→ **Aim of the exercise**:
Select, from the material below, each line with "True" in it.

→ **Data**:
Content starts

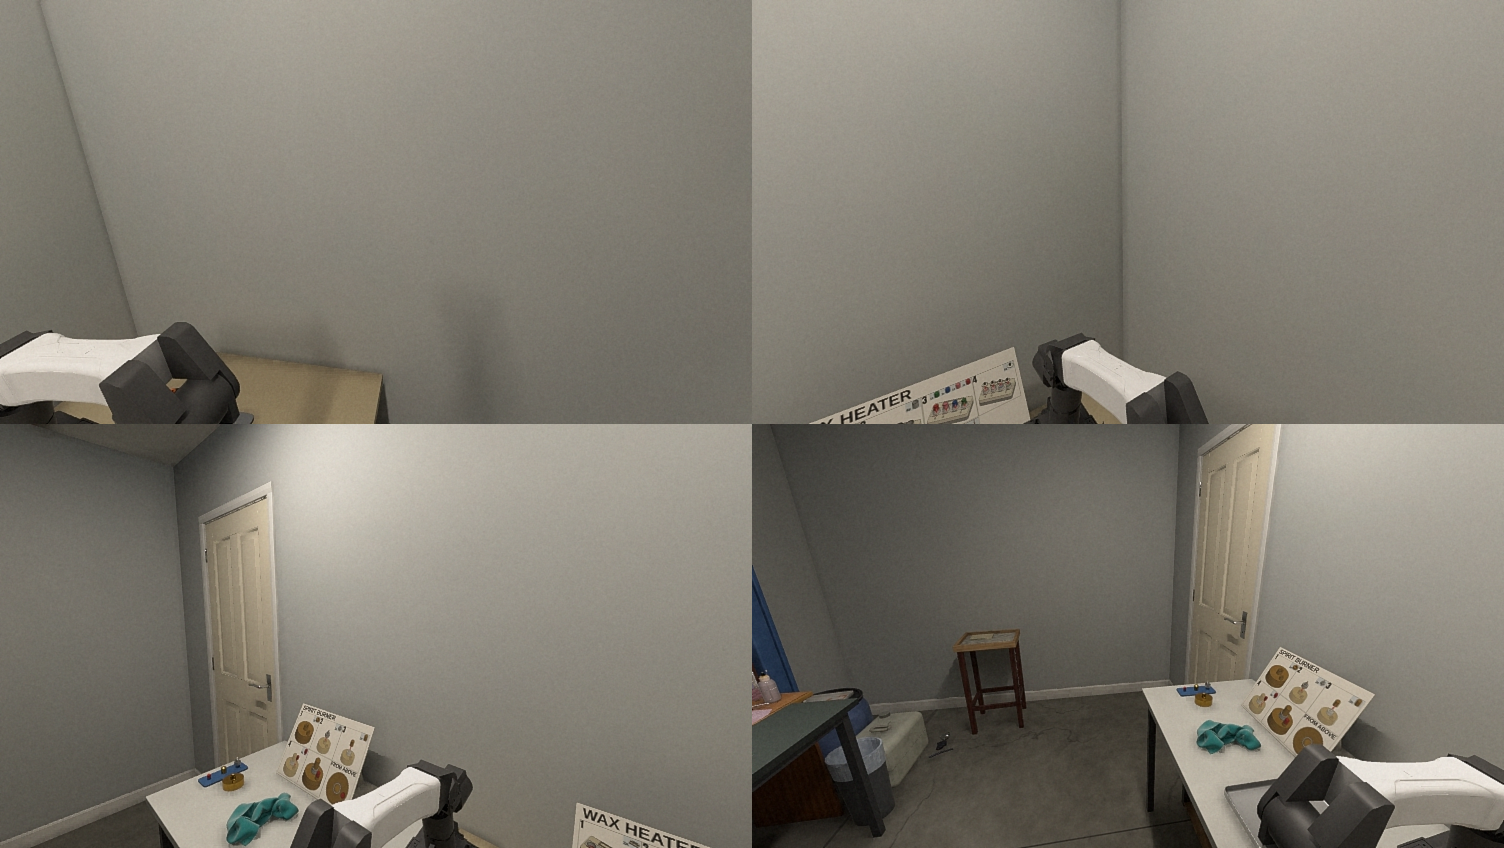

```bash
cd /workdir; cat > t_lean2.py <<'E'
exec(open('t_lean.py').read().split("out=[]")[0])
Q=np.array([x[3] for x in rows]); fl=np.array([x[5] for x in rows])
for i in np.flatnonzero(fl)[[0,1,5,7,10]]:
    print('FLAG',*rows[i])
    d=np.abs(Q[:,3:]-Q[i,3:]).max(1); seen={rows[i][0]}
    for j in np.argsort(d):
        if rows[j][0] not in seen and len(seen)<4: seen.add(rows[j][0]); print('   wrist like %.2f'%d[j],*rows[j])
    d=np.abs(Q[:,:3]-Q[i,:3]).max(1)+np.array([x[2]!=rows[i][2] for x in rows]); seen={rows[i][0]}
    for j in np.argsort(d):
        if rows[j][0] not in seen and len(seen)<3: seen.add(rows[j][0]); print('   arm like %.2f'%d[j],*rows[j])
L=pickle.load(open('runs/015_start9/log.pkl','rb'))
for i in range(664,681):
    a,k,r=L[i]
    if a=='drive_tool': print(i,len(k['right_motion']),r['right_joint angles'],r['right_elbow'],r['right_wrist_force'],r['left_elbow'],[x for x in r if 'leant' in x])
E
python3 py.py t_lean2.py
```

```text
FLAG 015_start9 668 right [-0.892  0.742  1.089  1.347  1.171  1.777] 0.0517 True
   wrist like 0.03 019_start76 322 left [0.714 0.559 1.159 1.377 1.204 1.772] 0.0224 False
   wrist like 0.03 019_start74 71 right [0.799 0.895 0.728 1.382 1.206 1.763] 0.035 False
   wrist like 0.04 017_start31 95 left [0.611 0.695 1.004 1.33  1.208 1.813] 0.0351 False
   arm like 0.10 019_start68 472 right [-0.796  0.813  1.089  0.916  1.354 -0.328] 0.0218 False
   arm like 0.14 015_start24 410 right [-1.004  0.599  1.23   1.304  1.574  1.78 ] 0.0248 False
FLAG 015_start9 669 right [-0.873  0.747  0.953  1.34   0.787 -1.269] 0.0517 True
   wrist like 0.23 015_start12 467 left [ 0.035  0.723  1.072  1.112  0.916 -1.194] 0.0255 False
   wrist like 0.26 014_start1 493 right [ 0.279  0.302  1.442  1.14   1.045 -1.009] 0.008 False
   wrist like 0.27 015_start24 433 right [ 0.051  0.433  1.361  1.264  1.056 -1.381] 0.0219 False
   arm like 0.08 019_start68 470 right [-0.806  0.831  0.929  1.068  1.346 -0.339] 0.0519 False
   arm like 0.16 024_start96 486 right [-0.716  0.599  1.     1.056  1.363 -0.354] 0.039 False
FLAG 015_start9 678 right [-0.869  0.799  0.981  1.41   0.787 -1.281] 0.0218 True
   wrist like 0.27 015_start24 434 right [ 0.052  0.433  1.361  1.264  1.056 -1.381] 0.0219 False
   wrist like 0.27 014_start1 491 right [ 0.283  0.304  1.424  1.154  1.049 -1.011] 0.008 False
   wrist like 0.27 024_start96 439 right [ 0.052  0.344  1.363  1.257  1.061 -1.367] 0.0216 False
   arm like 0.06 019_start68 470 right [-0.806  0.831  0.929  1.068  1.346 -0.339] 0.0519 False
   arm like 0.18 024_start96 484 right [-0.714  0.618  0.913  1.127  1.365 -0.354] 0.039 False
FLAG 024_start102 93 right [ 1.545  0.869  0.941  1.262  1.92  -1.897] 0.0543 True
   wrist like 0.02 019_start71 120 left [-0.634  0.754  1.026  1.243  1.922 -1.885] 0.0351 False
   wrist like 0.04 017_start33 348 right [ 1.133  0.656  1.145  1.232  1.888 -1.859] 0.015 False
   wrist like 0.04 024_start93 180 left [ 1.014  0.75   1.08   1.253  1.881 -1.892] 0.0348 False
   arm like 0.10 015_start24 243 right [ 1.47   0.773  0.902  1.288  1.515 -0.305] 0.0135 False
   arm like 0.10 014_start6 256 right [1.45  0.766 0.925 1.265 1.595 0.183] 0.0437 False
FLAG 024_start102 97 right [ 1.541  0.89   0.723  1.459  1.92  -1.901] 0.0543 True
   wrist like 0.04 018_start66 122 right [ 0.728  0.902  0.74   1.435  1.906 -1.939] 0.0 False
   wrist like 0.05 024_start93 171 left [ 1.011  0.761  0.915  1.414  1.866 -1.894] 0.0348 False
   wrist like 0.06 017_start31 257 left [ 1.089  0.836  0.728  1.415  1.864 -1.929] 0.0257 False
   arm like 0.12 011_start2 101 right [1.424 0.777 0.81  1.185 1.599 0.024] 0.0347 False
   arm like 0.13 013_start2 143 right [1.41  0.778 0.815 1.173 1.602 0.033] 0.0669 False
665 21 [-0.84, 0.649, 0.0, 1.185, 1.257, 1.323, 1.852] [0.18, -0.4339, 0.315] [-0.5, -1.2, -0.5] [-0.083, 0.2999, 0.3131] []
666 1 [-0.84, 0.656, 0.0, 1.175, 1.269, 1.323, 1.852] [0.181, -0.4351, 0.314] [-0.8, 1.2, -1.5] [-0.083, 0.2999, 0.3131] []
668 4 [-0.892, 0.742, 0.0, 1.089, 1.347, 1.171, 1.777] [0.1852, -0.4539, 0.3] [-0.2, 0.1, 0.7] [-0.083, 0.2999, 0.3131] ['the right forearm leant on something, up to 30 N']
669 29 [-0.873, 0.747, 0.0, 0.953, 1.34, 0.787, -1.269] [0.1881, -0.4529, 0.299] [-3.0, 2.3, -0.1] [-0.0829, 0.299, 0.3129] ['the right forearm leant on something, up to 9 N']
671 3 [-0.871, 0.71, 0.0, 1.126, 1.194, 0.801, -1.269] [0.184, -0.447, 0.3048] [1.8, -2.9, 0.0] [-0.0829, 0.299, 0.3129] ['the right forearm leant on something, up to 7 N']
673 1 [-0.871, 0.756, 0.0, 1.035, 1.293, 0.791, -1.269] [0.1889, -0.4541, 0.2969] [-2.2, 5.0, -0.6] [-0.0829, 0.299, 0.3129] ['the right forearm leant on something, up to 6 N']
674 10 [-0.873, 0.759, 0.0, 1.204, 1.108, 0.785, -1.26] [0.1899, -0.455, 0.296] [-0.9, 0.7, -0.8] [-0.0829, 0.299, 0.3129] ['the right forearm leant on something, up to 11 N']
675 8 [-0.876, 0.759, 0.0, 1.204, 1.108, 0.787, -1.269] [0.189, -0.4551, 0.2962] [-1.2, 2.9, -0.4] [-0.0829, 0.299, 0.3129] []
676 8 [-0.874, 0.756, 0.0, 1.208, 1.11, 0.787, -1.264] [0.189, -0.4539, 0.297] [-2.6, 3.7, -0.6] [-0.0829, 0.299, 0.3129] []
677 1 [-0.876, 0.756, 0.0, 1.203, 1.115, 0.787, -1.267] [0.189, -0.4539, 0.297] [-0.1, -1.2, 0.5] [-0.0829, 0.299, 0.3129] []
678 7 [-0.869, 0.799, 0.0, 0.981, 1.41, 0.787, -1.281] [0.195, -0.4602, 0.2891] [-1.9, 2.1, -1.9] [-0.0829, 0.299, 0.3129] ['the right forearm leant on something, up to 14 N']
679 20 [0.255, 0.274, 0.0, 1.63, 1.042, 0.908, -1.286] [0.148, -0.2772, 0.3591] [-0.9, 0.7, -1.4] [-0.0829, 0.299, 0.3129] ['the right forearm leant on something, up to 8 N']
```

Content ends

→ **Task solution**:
FLAG 015_start9 668 right [-0.892  0.742  1.089  1.347  1.171  1.777] 0.0517 True
FLAG 015_start9 669 right [-0.873  0.747  0.953  1.34   0.787 -1.269] 0.0517 True
FLAG 015_start9 678 right [-0.869  0.799  0.981  1.41   0.787 -1.281] 0.0218 True
FLAG 024_start102 93 right [ 1.545  0.869  0.941  1.262  1.92  -1.897] 0.0543 True
FLAG 024_start102 97 right [ 1.541  0.89   0.723  1.459  1.92  -1.901] 0.0543 True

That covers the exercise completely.